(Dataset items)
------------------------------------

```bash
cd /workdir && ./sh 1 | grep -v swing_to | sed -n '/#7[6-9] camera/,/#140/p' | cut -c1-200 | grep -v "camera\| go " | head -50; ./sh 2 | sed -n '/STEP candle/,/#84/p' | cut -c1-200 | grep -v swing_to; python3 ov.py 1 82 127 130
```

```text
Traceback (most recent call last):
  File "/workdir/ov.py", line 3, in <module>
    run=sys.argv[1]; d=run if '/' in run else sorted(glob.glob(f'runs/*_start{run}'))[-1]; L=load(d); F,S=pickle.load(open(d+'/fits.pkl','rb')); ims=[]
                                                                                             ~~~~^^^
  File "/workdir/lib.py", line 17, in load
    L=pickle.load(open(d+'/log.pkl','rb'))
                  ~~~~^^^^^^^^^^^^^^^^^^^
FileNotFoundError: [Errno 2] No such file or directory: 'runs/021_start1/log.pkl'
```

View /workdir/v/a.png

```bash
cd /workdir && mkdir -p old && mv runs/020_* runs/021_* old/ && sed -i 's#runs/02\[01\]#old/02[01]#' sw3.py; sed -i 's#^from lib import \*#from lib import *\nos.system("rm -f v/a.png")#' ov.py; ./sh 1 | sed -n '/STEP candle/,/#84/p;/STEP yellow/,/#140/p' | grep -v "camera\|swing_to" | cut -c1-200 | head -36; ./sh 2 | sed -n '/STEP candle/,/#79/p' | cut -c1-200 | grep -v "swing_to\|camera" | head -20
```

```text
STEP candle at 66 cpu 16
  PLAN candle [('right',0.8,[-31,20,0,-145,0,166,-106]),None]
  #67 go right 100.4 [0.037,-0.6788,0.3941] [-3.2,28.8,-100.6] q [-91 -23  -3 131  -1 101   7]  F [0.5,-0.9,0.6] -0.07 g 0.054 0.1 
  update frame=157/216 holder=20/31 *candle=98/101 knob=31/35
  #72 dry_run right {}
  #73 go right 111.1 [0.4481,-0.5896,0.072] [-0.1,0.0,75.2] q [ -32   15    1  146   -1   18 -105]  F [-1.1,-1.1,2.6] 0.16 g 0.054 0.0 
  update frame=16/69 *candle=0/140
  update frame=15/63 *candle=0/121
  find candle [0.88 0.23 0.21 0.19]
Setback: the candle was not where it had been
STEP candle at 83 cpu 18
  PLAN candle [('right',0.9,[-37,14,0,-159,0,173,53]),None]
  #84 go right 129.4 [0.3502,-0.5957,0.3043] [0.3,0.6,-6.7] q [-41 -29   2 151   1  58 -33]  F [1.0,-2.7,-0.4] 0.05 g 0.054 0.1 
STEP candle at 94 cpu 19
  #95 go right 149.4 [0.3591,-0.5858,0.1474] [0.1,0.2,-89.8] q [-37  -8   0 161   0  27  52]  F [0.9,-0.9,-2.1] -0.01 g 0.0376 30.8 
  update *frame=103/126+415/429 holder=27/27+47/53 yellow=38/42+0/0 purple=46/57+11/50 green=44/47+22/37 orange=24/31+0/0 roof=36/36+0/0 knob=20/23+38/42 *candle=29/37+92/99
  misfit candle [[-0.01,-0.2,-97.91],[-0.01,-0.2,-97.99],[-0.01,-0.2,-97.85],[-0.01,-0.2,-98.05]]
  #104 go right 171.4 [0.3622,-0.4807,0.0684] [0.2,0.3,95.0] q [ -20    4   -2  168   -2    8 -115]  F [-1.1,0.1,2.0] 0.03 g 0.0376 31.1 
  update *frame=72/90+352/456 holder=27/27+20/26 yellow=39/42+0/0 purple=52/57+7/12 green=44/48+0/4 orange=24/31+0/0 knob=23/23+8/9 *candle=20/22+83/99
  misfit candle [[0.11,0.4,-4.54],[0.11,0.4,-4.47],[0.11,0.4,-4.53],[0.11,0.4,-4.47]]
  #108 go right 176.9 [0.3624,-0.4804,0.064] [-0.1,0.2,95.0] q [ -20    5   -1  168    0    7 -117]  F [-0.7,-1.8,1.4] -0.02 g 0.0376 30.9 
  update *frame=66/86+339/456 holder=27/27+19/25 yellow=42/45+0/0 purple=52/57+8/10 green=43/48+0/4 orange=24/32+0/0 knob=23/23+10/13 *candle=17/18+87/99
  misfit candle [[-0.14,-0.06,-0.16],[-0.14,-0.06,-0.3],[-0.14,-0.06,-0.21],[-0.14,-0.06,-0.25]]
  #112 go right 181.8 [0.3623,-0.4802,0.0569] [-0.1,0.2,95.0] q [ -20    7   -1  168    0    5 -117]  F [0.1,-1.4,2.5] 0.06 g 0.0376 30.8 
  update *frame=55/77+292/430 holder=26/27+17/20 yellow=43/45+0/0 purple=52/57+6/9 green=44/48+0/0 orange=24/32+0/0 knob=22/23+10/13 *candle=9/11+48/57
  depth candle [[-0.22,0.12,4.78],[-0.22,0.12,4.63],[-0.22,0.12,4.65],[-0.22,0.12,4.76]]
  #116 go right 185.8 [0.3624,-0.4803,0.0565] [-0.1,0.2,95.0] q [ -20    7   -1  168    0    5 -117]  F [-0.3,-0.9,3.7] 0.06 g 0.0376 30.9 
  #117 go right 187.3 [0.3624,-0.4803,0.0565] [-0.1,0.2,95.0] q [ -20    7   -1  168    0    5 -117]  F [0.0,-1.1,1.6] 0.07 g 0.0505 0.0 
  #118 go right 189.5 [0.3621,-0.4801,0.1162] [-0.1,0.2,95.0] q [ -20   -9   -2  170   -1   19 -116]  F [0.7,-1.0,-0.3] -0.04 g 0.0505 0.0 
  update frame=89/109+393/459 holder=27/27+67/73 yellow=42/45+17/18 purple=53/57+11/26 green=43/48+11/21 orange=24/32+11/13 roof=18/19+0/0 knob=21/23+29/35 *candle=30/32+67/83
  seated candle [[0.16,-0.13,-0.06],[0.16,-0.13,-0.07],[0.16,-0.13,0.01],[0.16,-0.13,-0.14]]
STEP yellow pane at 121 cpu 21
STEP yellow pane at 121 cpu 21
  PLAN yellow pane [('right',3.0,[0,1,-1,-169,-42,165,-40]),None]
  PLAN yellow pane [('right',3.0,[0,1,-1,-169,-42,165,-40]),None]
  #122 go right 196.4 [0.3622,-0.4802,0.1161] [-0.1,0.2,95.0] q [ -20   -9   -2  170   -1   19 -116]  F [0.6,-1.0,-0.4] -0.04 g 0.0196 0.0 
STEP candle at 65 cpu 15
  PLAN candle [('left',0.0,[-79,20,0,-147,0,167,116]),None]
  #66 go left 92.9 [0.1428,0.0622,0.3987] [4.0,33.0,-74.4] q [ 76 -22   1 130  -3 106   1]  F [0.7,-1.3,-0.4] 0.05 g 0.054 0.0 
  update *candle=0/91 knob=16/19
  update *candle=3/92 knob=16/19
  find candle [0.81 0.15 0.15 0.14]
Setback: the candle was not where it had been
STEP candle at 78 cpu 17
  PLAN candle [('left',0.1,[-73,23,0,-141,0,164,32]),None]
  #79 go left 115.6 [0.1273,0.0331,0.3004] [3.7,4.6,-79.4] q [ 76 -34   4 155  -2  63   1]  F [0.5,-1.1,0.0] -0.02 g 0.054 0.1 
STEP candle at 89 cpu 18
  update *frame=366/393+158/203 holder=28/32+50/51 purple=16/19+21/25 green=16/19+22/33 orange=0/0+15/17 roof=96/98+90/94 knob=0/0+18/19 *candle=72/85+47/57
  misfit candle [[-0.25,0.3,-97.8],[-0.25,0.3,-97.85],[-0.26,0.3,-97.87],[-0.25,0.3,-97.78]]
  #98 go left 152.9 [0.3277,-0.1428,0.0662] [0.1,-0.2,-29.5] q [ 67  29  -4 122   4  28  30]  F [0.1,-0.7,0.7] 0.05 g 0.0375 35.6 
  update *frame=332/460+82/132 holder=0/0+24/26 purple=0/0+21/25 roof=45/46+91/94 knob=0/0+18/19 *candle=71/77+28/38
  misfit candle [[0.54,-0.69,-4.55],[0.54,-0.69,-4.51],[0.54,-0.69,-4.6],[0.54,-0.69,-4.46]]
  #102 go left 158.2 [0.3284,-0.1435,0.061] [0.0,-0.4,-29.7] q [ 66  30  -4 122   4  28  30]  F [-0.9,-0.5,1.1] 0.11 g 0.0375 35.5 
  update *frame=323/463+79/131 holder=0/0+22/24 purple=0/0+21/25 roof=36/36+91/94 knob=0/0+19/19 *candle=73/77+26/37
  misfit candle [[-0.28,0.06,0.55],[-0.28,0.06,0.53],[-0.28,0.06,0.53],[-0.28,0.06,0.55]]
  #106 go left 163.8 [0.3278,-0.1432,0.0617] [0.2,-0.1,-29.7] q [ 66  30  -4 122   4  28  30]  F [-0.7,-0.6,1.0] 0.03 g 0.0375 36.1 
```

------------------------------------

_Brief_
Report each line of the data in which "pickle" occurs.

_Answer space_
    run=sys.argv[1]; d=run if '/' in run else sorted(glob.glob(f'runs/*_start{run}'))[-1]; L=load(d); F,S=pickle.load(open(d+'/fits.pkl','rb')); ims=[]
    L=pickle.load(open(d+'/log.pkl','rb'))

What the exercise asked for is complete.